評価シートの提出期限が、三日後に迫っていた。

課長になって五年目になるが、この時期の気の重さには、いまだに慣れない。机の上には、部署全員分の評価シートが並んでいる。数字、所見、次期目標。決められた枠に、決められた言葉と数値を入れていく作業だ。──その基準から外れたものは、最初からそこには含まれない。

迷いがない人もいる。

たとえば、少し前に入った高瀬麗香はどうだ。前職は全く異なる業種だったと聞いているが、業務理解は早く、成果も見えやすい。数字にすれば高評価になるし、本人もある程度それを狙って動いている節がある。評価シートは、彼女にとって答え合わせのようなものだ。

一方で、手が止まっているシートが一枚ある。

島本マリ。

社員としての勤続年数はそこそこ長いが、役職はない。担当業務は、誰にでも説明できるほど単純だ。……少なくとも、表から見れば。入力、確認、事務手続き。引き継ぎ、簡易的な手順書作成。欠勤は少なく、遅刻もない。ミスも、特別多いわけではない。

……だからこそ、書けない。

平均点を付ければ、それで済む話なのかもしれない。だが、その平均点が、どうにも嘘くさく感じられた。

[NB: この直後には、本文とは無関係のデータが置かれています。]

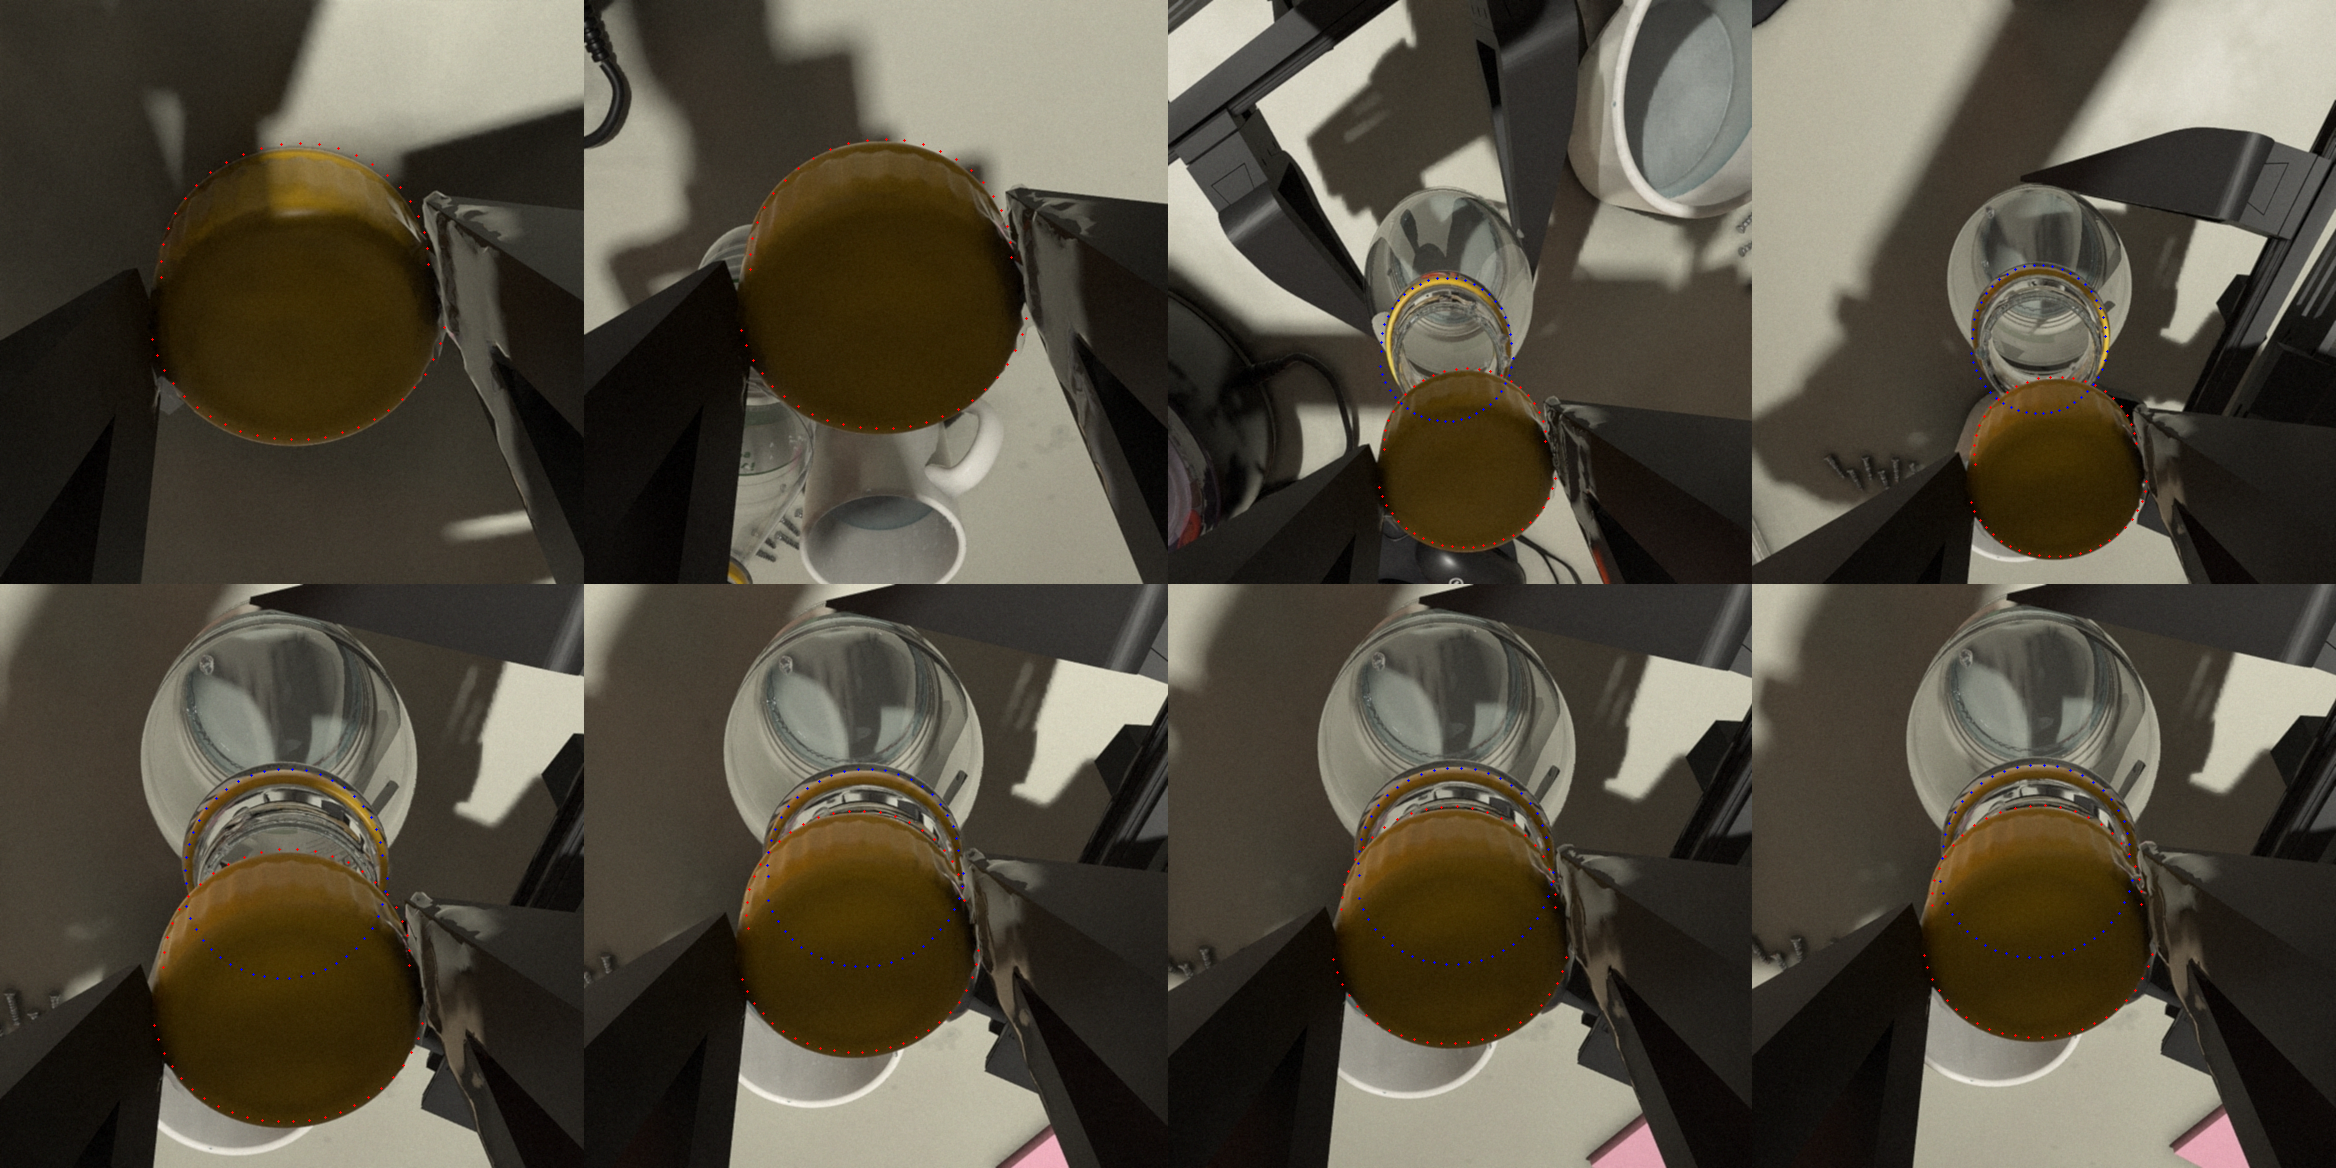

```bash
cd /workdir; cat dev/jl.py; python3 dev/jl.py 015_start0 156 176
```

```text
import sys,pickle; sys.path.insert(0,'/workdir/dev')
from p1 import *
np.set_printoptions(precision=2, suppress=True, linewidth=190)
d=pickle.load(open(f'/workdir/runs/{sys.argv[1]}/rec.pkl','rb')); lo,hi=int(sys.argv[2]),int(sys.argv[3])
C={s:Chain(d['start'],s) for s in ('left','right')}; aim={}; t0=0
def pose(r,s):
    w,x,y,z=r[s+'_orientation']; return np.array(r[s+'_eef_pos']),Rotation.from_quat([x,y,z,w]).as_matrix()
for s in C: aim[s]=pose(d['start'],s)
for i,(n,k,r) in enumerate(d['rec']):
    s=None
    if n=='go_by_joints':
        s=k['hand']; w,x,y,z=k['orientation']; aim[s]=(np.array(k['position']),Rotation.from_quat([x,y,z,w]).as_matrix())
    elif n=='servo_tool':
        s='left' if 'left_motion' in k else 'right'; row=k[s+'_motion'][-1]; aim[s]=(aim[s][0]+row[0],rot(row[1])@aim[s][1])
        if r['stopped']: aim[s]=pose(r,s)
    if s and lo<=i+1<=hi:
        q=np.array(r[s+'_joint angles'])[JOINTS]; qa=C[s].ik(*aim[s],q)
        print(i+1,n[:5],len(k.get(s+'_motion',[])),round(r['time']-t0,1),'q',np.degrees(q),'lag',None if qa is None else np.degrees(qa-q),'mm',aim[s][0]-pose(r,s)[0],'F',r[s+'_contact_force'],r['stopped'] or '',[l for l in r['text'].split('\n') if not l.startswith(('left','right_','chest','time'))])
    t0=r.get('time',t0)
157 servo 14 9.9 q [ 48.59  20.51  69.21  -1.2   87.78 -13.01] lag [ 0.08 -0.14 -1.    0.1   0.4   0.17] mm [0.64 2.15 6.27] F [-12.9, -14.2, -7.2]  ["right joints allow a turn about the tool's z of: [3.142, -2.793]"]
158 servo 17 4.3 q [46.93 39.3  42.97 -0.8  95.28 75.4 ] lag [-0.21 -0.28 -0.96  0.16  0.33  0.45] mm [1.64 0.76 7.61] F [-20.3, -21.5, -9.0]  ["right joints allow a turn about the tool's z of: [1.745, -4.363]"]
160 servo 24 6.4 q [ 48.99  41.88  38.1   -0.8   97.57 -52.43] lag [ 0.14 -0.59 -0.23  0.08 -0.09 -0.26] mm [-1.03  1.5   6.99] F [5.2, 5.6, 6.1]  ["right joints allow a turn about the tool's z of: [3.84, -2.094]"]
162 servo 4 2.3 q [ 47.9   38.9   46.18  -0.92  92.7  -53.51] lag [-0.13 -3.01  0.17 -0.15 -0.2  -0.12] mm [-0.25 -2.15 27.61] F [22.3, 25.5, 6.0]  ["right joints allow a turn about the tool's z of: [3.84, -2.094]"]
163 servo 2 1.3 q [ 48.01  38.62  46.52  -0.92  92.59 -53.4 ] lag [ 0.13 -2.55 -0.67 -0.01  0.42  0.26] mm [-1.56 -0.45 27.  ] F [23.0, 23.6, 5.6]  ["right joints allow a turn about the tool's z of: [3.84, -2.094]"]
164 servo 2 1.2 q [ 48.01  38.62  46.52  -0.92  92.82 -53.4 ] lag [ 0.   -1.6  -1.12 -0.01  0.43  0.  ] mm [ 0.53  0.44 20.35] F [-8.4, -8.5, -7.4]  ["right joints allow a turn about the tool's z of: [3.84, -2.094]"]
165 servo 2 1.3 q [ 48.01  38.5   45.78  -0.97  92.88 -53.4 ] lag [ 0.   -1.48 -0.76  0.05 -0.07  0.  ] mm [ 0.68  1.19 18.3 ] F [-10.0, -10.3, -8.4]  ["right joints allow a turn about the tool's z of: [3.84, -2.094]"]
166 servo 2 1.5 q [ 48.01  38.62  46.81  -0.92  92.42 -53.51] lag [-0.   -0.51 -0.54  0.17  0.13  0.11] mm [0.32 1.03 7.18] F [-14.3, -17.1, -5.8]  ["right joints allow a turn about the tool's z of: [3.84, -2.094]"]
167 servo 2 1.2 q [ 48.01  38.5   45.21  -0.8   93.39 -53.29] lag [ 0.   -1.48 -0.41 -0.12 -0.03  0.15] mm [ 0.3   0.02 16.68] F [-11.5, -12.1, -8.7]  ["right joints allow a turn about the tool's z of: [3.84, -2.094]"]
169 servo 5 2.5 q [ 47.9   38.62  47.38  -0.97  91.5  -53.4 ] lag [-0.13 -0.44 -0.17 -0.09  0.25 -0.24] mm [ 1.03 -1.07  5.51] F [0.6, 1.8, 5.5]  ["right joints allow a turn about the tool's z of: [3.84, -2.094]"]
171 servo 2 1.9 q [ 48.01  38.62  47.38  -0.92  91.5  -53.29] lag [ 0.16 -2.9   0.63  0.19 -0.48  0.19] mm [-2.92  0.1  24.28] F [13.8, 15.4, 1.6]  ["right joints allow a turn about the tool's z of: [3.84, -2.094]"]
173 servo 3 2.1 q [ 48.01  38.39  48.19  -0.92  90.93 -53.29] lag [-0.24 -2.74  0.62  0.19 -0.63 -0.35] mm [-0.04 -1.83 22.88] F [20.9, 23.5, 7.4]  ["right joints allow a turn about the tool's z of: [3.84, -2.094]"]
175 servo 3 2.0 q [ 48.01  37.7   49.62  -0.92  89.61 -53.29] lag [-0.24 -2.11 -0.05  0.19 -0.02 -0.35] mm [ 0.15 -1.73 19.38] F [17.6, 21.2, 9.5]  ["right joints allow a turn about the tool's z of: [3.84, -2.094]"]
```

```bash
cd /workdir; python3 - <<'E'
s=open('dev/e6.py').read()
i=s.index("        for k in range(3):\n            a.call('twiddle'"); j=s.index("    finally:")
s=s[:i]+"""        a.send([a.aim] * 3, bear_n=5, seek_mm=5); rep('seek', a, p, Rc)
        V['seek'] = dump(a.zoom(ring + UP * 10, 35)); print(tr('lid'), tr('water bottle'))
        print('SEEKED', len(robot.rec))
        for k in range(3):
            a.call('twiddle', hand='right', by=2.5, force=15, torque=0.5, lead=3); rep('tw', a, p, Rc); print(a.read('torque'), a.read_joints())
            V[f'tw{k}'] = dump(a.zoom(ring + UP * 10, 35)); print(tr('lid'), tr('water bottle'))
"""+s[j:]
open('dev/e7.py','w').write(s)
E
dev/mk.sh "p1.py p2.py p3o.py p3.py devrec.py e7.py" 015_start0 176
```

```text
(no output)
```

彼女との面接はもう終わっている。評価シートは、上司である自分からの評価と、本人の自己評価を勘案して決定される。彼女の自己評価は、ごくごく平均……いや、平均よりもあえて低めにつけているようにも見える。

「私、ここができなかったんで、今期は……。」

へへ、と苦笑いしながら、そんなことを言っていた。だが、他からの評価はどうだろう。

マリが休みの日は、部署の空気が微妙にざわつく。

誰かが困ってから気づく。あの人に聞けば早かったな、という種類の困りごとだ。彼女がいれば、事前に小さく片づいていたはずの問題。ちょっとした電話対応、ファイリングされた資料の内容確認。

本当に、些細なことだ。

そんな、数値にできない成果は、サーベイ上では「なかったこと」になる。

新人教育。メンバー間のコミュニケーション。モチベーションコントロール。どれにも当てはまらない。

備考欄を、書いてみては消し。次のメンバーに行っては戻り。そんなことを、繰り返していた。

* * *

その日の午後、私はパート社員への意見聞き取りを行っていた。形式上のヒアリングで、記録には簡単な要約しか残らない。社員向けのサーベイほどは、重視されないものだ。必要かどうかも怪しい。

この評価制度自体がそもそも、弊社社長が過度に信頼を置く、コンサル業者の入れ知恵で作られたものだった。まあ、この会社も、社員に向けて「何かやっている感」を出すのはうまくなってきたように思う。

この日、最後に話を聞いたのは小野寺恭子だった。

彼女は一度社員から外れ、今はパートとして働いている。過去にミスがあり、それを隠したことで小さな損害が出た。処分は妥当だったと、私自身も思っている。

「何か今、困っていることはありますか。」

定型文のような質問に、恭子は首を振った。

「いえ……今は、大丈夫です。」

少し間があってから、彼女は付け足すように言った。

「……島本さんがいるので。」

理由を促すと、恭子は言葉を選びながら話した。

降格してから、居場所がなくなりかけたこと。自分のミスが怖くて、余計に手が止まっていたこと。そんなとき、島本マリが特別なことは何も言わず、当たり前のように声をかけてくれたこと。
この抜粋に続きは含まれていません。